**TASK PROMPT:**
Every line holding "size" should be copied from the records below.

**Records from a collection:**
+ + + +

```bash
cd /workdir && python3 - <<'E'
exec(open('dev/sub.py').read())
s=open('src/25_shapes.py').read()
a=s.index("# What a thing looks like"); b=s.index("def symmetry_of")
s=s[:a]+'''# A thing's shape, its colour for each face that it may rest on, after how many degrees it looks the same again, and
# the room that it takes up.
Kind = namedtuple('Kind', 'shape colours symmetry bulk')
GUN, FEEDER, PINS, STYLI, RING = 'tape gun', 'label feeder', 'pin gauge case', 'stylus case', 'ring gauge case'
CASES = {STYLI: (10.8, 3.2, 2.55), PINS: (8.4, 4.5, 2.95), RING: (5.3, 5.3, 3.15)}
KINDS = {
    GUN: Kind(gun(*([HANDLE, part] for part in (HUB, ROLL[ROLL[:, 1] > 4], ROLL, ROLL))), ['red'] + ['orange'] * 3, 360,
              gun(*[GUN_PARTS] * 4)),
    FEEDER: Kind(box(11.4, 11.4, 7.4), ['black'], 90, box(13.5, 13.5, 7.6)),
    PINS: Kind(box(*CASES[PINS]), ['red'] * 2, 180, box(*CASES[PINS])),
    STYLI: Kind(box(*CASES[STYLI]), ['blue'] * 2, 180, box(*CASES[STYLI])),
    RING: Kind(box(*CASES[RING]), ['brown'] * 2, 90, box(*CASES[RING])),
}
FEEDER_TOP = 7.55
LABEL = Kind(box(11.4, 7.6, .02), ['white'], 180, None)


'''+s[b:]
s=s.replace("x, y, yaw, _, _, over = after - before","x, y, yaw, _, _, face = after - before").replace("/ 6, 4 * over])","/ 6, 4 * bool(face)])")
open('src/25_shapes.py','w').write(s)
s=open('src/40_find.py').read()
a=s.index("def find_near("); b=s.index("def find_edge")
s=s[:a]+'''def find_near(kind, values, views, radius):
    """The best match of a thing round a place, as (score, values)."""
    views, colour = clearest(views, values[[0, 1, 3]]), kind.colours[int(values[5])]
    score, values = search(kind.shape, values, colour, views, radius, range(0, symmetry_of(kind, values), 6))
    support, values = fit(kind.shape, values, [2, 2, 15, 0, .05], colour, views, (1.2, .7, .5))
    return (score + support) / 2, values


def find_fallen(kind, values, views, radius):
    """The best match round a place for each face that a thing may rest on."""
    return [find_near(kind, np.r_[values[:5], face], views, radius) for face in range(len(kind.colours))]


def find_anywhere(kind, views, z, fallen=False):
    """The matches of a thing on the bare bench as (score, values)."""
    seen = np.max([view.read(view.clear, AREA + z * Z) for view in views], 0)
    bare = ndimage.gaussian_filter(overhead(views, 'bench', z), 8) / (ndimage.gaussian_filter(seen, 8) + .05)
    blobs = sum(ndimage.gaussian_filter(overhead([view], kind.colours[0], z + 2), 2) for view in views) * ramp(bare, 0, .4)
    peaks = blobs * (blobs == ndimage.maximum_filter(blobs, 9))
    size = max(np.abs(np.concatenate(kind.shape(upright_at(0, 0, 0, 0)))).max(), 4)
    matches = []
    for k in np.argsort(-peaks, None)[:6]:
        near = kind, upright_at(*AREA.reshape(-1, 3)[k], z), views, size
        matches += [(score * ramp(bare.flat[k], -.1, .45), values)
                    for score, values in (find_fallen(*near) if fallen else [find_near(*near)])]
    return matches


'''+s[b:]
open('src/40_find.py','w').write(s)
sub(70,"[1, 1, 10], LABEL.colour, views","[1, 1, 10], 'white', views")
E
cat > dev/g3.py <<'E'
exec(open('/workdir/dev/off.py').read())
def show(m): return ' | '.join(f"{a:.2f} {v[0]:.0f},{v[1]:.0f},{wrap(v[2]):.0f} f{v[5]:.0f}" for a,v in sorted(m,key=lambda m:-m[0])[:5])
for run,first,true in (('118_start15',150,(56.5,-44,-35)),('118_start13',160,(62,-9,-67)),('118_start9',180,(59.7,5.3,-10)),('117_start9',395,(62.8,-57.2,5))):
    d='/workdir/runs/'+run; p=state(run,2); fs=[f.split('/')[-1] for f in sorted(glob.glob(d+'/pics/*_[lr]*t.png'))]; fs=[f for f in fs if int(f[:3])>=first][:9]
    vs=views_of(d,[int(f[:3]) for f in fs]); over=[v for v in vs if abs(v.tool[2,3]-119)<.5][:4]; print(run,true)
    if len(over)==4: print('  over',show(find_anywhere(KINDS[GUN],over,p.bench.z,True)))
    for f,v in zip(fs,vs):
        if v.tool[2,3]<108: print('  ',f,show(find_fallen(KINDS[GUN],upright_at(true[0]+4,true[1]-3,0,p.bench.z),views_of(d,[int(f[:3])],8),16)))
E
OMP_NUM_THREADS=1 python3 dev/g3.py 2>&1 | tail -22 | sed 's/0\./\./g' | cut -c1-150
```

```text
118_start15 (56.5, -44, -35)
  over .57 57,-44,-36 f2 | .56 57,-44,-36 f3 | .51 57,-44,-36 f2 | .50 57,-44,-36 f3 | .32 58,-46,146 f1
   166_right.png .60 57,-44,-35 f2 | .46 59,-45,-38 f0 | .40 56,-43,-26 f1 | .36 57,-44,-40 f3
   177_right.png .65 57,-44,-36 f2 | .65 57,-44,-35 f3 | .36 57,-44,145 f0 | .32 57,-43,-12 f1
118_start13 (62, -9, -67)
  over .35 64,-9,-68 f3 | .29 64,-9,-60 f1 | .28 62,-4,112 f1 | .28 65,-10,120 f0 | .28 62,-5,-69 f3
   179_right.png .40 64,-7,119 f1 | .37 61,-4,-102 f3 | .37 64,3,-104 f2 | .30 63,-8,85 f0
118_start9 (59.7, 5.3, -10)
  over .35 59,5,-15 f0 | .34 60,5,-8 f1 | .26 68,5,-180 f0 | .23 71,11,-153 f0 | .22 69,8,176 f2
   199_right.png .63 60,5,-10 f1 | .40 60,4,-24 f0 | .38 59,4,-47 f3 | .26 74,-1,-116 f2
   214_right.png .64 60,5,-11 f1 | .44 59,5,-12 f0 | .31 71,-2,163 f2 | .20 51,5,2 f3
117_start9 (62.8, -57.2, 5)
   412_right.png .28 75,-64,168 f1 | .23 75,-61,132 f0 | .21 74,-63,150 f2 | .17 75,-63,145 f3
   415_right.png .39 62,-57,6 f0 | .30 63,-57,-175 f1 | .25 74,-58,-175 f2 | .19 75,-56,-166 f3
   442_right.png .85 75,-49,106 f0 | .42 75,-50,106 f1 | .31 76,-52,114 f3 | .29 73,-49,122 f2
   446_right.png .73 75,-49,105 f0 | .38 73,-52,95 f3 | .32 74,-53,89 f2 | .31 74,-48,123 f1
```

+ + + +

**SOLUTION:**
    size = max(np.abs(np.concatenate(kind.shape(upright_at(0, 0, 0, 0)))).max(), 4)
        near = kind, upright_at(*AREA.reshape(-1, 3)[k], z), views, size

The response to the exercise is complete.